11th Feb 2023Salt Spring Island, British Columbia, Canada, will see its first large-scale compost facility built next summer. The province of British Columbia announced on February 2 that it would provide nearly $170,000 in funding for the project, helping the island reach its climate-action goals for the year.
The province will assist in funding the project through the CleanBC Organic Infrastructure and Collection Program. The new composting facility will be built on Burgoyne Valley Community Farm, a land managed and owned by Farmland Trust.
Salt Spring’s Abattoir and food companies will work together with the facility to compost various organic waste from the region’s businesses.
Previously, organic waste from these institutions was transported off the island to be processed by other composting facilities. This transportation wasted time and added costs to Salt Spring Island’s climate-action efforts.
“This investment will help reduce Salt Spring Island’s carbon footprint, transform its food waste into productive agricultural soil, and support a strong, local economy and food security.”
George Heyman, Minister of Environment and Climate Change Strategy
Project details and concerns
The project’s total cost is estimated at around $310,000, which will be funded through the province’s investment and Salt Spring Island’s Capital Regional District (CRD) team.
Furthermore, the federal government added $100,000 from gas taxes and $40,000 from their Agriculture Canada project.
The new composting facility will work on a rotating drum system. It is expected to compost over 100 tonnes of organic material from Salt Spring Island’s community gardens, abattoirs, restaurants, and grocers.
Project manager Kevin Chipperfield recently claimed that the facility will be able to produce over 200 cubic meters of compost in one year. The amount will be enough to fulfill the Salt Spring community’s garden and crop needs, as the region currently ships around 100 tonnes of compost from outside sources every year.
Chipperfield also addressed some concerns that the facility might disturb surrounding areas, reassuring that it would not leave heavy odors due to its rolling-drum mechanism. The drum will be sealed, and the constant movement will prevent smells from sulfur or other materials to remain in the air.
Sustainability and self-sufficiency
Representatives from Farmland Trust also emphasized the facility’s importance to Salt Spring Island’s climate sustainability goals. Farmland Trust co-chair Sheila Dobie credited residents’ cooperation and action to the project’s success.
Salt Spring Island’s CRD electoral director Gary Holman also expressed his hopes that the project will help Salt Spring residents in the future.

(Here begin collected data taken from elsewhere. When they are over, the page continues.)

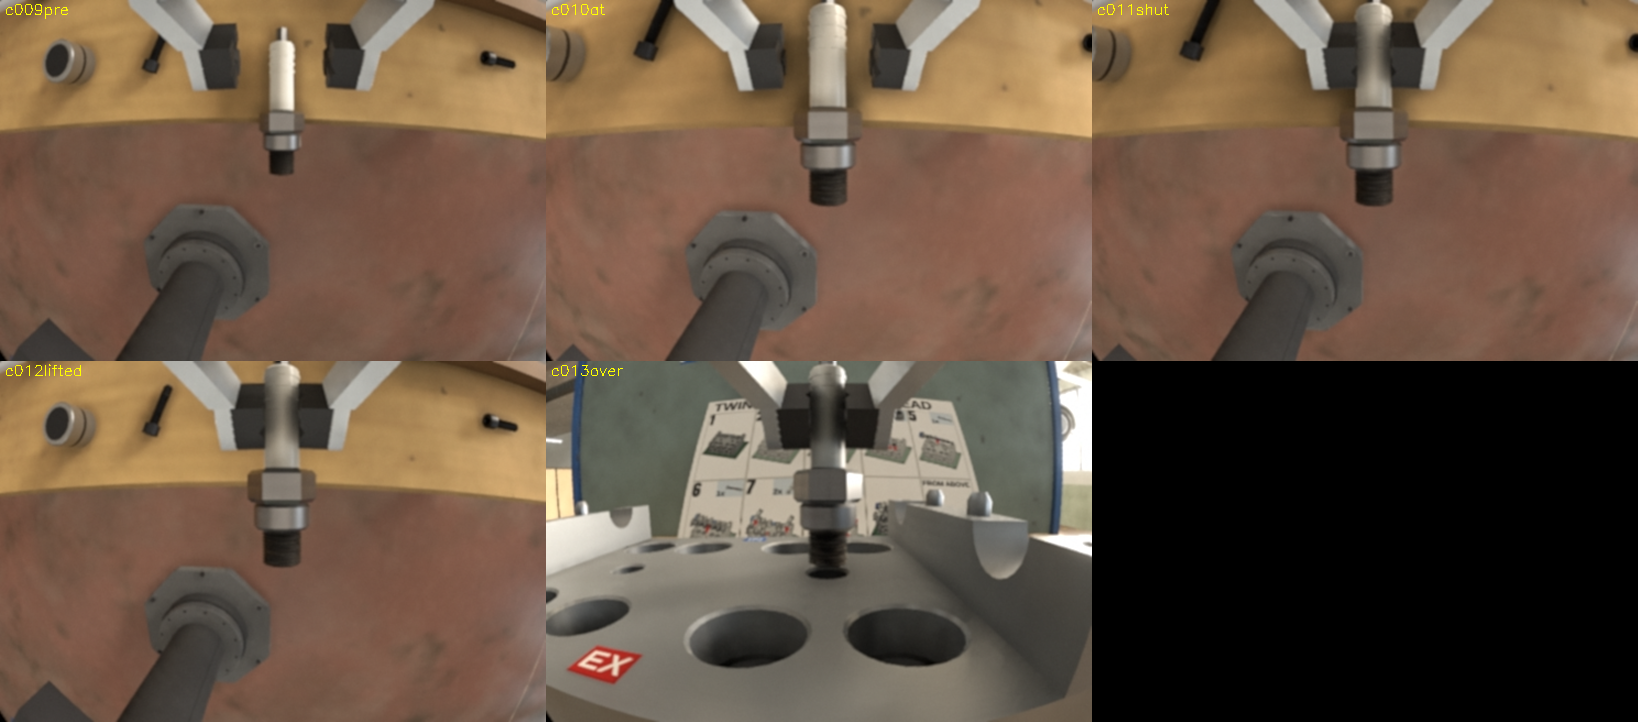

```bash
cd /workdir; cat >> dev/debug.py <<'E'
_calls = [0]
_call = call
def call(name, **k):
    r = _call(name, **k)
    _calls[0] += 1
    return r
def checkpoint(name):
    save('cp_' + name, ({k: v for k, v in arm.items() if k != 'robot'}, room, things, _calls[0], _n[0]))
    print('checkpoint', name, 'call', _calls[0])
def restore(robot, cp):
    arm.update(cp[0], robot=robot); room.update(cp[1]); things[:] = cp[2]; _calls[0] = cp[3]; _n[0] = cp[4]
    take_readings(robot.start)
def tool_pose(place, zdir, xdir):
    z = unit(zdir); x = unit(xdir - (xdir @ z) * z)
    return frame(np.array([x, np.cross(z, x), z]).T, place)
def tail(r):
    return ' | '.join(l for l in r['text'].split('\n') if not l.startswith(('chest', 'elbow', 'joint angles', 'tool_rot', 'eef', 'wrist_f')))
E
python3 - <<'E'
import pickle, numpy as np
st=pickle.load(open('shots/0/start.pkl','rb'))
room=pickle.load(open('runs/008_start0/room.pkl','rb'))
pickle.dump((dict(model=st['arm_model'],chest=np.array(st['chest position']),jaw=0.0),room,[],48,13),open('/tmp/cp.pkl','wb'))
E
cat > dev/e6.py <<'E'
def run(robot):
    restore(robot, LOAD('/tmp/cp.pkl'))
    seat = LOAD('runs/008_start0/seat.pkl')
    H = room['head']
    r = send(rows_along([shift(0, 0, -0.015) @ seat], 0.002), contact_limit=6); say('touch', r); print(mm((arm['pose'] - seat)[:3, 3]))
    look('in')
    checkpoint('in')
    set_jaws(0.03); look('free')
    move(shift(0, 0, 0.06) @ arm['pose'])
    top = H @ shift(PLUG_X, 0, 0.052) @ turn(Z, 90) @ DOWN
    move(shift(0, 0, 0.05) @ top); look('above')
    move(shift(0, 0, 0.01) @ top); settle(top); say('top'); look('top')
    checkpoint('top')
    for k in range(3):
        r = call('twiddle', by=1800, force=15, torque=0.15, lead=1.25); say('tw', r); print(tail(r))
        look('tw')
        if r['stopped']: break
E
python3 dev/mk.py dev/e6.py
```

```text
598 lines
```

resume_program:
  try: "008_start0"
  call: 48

“Most of the greenhouse gas emissions from our landfills come from organic waste that was improperly disposed of,” Holman said.
“The new compost system will help prevent this from happening and move the district as a whole closer to our climate-action goals.”
Gary Holman, Salt Spring Island’s CRD electoral director
Chipperfield agreed with the representatives’ estimations. The project manager also reassured the composting facility’s contribution to the island’s independence from outside composting facilities or sources.
“It’s all part of a self-sufficiency strategy for the Island to grow crops and feed the people of Salt Spring,” Chipperfield said.
The project will collaborate with businesses across Salt Spring Island to achieve sustainability and self-sufficiency efforts. Some notable contributors include Country Grocer, which plans to use the facility to process its vegetable waste into materials that can be sold in Salt Spring stores.
Other institutions, like the local hospital and various schools, also plan to utilize the facility’s services. Once the facility has been properly established, Holman remarks that it will try to process other waste in the region, reducing future composting costs.